BACKGROUND: Although homozygous mutations in the PTEN-induced putative kinase 1 (PINK1) gene have been unequivocally associated with early-onset Parkinson disease (PD), the role of single heterozygous PINK1 mutations is less clear. OBJECTIVE: To investigate the role of homozygous and heterozygous PINK1 mutations in a large German pedigree (family W).
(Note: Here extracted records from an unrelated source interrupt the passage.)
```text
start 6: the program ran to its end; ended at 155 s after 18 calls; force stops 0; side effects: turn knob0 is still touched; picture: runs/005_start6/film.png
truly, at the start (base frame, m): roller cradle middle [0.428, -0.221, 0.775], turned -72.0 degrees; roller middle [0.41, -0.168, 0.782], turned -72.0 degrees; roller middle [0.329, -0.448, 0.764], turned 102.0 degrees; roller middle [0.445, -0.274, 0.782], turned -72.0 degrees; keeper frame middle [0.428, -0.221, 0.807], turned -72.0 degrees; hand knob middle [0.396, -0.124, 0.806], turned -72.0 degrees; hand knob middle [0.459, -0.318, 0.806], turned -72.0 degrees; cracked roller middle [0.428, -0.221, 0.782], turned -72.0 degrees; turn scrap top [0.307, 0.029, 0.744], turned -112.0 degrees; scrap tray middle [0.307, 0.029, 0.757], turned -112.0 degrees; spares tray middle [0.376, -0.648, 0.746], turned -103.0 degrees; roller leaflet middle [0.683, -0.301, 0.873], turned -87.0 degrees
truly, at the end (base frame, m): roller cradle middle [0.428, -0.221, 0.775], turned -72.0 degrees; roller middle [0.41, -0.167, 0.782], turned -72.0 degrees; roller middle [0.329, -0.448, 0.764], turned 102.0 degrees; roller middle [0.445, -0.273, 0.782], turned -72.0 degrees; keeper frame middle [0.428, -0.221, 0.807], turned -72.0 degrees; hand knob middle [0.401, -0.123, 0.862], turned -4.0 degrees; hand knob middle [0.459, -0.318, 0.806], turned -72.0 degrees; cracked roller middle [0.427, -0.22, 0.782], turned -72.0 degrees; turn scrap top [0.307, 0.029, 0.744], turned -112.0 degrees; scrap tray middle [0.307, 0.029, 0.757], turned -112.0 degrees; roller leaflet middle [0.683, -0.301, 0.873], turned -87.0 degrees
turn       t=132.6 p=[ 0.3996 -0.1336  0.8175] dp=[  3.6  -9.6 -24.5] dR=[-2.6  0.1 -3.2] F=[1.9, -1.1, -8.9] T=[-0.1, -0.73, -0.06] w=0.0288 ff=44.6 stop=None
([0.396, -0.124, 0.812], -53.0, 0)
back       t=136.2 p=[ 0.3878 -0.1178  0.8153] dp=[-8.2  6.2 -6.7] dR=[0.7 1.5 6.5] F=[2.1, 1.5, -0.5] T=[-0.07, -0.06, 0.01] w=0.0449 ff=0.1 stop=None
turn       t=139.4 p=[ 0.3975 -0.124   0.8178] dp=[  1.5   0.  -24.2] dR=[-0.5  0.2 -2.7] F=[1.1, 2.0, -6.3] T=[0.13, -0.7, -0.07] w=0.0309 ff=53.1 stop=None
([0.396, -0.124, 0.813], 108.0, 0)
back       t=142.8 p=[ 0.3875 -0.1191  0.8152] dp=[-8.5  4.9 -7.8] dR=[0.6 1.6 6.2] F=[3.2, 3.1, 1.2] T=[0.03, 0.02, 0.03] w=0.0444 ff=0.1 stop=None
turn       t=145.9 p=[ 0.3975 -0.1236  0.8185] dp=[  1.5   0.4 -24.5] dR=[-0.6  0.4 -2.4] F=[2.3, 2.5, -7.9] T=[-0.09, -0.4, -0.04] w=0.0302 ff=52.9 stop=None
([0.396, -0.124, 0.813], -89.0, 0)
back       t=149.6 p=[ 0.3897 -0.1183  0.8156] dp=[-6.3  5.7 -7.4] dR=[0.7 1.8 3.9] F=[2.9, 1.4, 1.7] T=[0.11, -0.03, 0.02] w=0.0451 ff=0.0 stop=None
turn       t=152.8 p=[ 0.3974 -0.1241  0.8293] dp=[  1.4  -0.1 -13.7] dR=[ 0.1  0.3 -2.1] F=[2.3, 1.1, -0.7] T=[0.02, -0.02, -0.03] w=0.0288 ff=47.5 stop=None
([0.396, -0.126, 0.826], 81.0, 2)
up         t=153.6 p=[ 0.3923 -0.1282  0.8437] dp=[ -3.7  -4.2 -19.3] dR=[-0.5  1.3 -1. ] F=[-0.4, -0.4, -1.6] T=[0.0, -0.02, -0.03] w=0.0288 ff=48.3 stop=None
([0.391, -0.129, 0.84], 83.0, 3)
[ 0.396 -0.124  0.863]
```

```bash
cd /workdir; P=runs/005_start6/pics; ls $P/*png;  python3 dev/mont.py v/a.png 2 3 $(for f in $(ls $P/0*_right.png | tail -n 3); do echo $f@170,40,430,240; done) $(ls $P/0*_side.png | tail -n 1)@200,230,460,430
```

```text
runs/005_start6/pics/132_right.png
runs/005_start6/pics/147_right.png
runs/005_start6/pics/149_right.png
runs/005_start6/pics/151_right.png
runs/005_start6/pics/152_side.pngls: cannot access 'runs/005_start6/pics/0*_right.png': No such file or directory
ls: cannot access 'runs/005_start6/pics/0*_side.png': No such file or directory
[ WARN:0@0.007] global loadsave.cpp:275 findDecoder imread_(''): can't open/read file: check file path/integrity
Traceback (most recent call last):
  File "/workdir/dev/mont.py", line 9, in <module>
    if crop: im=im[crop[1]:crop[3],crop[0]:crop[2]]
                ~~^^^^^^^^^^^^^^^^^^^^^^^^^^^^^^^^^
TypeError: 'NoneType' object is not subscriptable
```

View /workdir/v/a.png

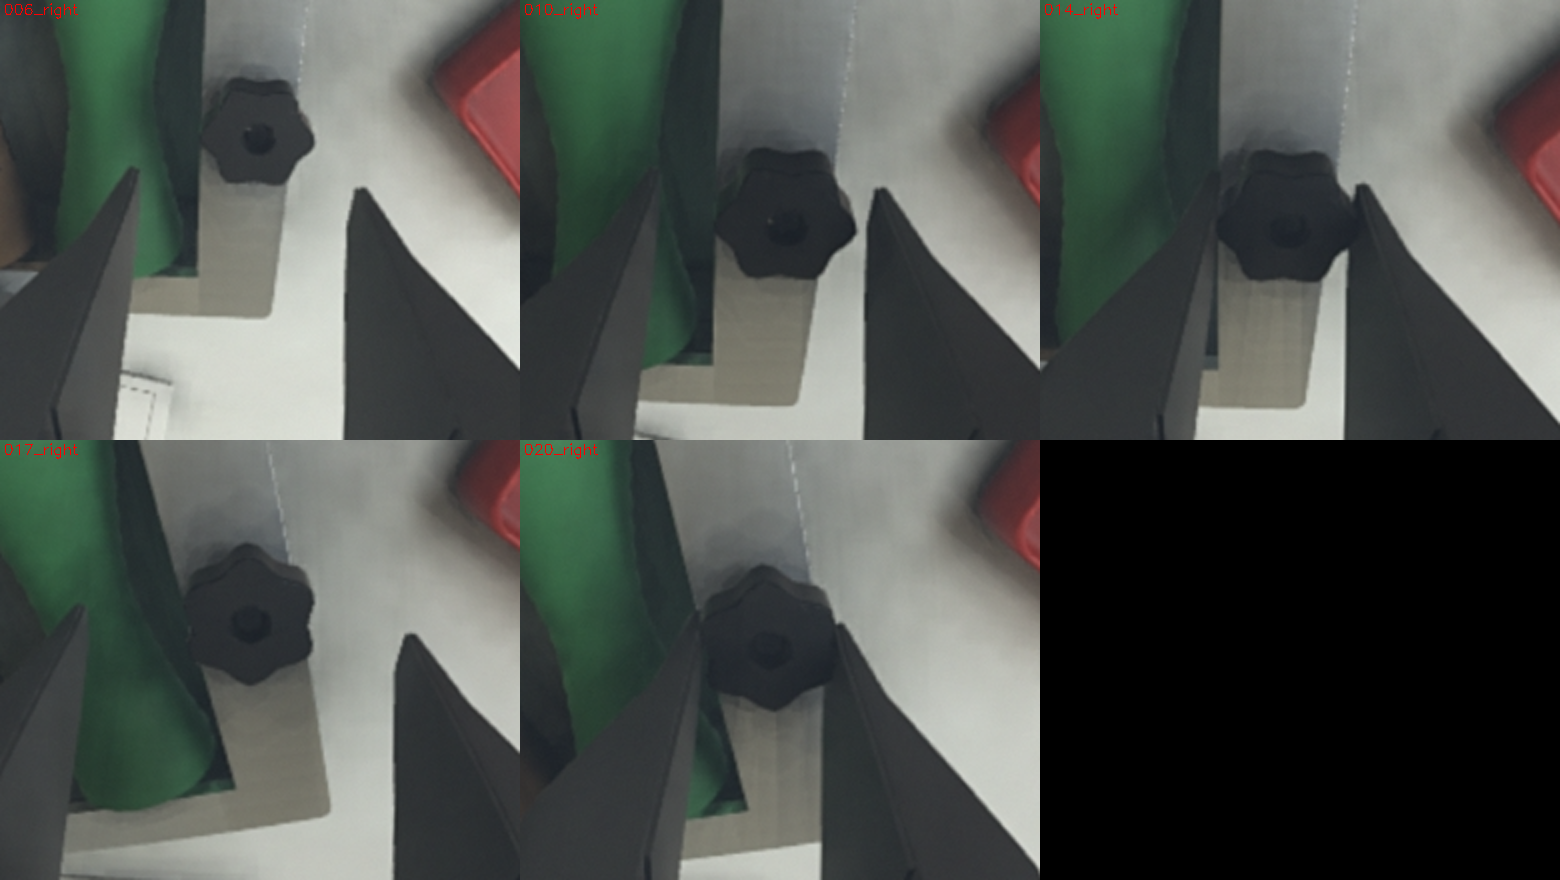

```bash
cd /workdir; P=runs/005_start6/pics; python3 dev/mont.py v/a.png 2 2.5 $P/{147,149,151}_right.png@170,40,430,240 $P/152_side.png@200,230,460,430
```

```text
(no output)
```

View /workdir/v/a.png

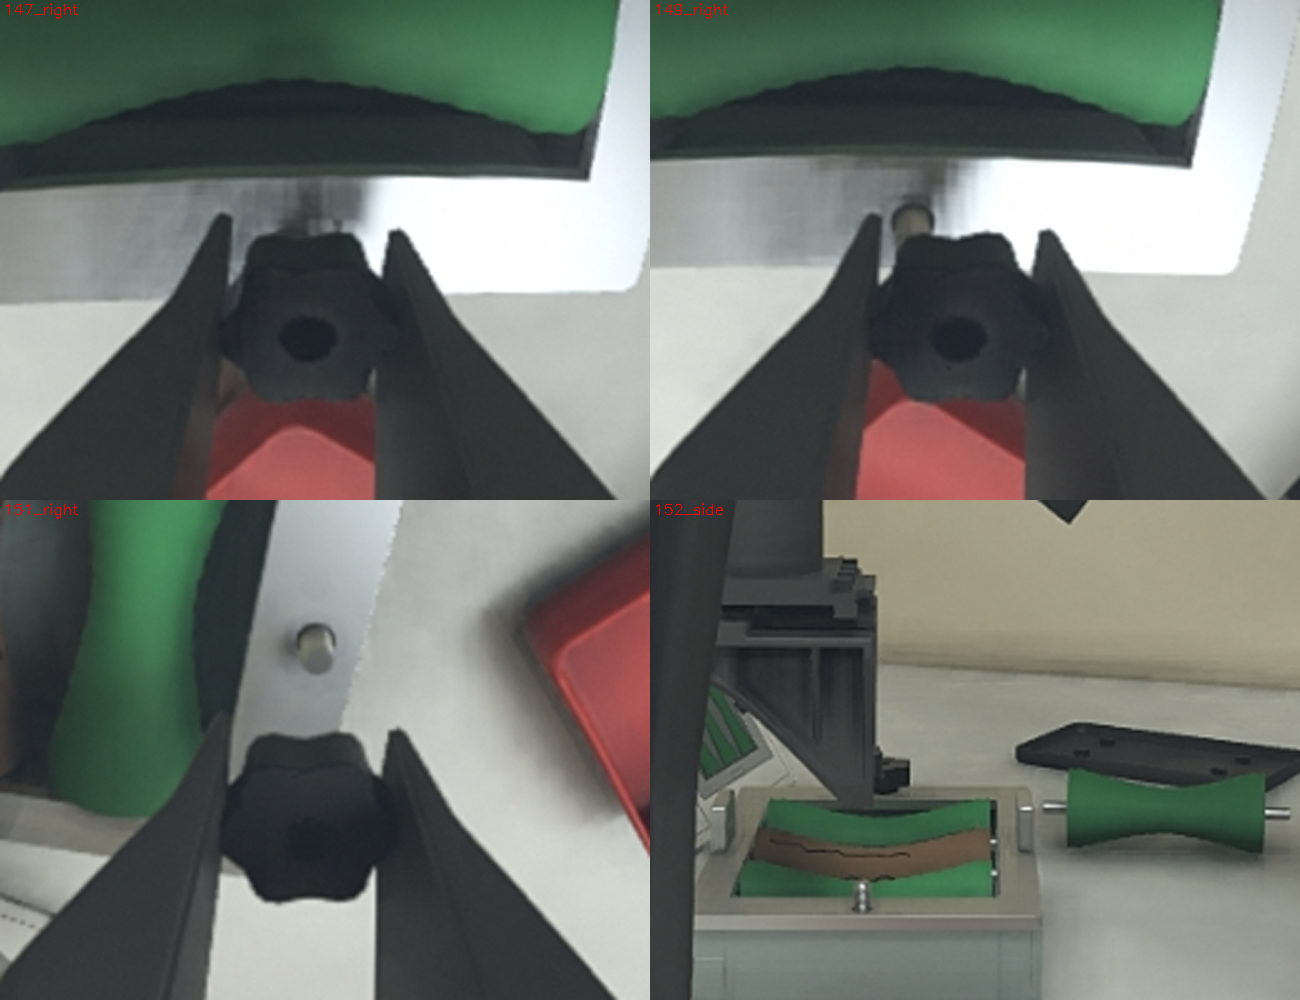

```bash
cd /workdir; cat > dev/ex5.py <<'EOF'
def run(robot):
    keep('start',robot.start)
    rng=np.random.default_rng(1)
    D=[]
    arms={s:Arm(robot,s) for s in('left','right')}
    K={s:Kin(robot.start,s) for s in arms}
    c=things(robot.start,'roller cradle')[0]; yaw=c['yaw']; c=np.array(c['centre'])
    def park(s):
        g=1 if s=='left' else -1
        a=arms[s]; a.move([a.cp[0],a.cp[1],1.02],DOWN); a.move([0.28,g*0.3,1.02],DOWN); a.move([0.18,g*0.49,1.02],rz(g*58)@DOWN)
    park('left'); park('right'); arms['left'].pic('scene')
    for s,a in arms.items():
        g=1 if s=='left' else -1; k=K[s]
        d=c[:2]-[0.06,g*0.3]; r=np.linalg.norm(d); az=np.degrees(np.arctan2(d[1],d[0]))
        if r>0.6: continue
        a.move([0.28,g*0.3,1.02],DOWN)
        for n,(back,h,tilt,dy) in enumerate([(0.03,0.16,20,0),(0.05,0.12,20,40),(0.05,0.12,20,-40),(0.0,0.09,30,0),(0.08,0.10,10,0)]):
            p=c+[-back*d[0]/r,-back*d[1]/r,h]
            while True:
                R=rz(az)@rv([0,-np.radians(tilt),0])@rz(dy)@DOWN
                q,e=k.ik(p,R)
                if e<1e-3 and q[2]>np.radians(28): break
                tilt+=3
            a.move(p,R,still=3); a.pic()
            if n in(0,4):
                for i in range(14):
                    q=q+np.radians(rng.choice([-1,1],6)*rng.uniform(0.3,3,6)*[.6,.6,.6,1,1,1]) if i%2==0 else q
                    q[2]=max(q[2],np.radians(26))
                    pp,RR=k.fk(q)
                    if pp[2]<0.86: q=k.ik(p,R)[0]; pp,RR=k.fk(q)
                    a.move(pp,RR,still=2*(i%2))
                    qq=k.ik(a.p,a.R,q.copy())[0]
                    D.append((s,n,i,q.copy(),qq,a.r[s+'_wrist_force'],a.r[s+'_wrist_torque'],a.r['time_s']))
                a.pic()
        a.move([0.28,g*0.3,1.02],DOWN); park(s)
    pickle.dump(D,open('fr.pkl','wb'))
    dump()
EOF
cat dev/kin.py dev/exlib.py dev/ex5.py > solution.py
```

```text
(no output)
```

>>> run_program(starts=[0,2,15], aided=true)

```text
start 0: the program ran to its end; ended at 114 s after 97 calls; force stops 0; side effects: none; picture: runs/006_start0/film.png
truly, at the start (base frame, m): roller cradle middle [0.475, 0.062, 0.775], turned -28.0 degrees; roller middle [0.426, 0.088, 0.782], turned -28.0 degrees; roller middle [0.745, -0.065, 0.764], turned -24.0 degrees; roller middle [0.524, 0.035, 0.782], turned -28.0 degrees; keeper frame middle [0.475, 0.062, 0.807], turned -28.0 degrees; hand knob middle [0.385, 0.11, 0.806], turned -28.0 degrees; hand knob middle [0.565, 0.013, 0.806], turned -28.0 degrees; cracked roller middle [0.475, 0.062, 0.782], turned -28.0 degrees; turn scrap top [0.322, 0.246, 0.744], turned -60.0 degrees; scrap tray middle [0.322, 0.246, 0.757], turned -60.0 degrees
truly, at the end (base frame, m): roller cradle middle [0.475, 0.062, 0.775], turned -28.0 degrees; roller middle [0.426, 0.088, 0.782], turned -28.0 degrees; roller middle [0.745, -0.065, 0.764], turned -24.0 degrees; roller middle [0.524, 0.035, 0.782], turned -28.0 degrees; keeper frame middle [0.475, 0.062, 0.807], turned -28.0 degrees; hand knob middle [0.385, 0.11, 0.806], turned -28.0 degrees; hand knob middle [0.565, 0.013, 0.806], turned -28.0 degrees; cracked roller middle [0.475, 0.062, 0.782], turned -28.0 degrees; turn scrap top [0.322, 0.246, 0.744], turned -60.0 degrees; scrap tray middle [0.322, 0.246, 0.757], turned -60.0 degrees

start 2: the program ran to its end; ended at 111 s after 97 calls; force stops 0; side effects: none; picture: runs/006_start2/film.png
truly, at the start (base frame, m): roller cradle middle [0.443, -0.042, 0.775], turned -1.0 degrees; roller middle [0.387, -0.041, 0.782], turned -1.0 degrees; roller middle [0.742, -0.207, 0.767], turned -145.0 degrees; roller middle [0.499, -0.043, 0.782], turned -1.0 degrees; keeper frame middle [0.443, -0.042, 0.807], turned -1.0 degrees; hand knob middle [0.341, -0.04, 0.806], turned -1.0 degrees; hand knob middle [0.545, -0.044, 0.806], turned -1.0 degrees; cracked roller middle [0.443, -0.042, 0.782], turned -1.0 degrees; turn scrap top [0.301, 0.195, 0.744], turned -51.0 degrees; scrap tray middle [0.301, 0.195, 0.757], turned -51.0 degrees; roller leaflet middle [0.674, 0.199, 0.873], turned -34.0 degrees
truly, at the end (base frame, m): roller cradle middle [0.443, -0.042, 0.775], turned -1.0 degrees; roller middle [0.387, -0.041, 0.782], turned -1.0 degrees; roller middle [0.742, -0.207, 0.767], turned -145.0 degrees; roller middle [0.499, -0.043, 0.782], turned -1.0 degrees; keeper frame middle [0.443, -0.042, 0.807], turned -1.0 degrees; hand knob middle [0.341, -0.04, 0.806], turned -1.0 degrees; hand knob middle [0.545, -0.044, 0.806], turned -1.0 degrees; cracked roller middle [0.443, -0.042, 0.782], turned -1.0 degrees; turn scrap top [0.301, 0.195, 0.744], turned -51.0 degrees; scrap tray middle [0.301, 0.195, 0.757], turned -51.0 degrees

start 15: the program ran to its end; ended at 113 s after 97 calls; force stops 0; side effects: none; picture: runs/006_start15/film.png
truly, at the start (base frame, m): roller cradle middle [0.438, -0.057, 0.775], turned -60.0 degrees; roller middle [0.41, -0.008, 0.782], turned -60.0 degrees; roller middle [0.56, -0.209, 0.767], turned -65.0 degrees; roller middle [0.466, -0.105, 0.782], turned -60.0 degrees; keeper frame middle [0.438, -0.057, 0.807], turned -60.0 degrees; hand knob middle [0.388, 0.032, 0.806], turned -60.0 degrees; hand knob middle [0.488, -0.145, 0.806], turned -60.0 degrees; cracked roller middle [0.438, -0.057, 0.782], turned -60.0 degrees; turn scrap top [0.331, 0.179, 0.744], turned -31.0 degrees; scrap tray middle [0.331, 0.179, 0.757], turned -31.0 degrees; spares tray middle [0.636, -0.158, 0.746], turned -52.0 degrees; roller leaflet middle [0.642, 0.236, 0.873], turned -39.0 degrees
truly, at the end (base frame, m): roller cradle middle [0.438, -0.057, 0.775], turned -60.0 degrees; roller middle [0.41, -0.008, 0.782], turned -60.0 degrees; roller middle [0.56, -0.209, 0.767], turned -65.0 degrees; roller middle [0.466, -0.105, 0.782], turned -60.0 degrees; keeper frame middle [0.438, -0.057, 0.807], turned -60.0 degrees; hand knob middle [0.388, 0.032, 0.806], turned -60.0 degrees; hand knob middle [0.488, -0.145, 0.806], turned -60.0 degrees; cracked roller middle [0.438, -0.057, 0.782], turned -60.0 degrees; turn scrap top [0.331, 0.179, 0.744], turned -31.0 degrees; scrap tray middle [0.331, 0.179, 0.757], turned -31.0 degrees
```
DESIGN: Mutation analysis of PINK1 and results of standardized neurological and motor examination by 3 independent movement disorder specialists, including blinded video rating. SETTINGS: University of Lübeck. PARTICIPANTS: Twenty family members. MAIN OUTCOME MEASURES: The PINK1 genotype and PD status of all family members. RESULTS: The index patient of family W carried a homozygous nonsense mutation (c.1366C>T; p.Q456X) and presented with a phenotype closely resembling idiopathic PD but with an onset at 39 years of age. The family included a total of 4 affected homozygous members (age, 60-71 years; age at onset, 39-61 years), 6 members with slight or mild signs of PD (affected) and a heterozygous mutation (age, 31-49 years), and 5 unaffected heterozygous mutation carriers (age, 34-44 years). Although none of the heterozygous affected family members was aware of their signs (asymptomatic), the clinical findings were unequivocal and predominantly or exclusively present on their dominant right-hand side, eg, unilaterally reduced or absent arm swing and unilateral rigidity. The heterozygous members were all considerably younger than the affected homozygous mutation carriers. CONCLUSIONS: Heterozygous PINK1 mutations may predispose to PD, as was previously suggested by the presence of dopamine hypometabolism in asymptomatic mutation carriers. Long-term follow-up of our large family W provides an excellent opportunity to further evaluate the role of single heterozygous PINK1 mutations later in life, which will have major implications on genetic counseling.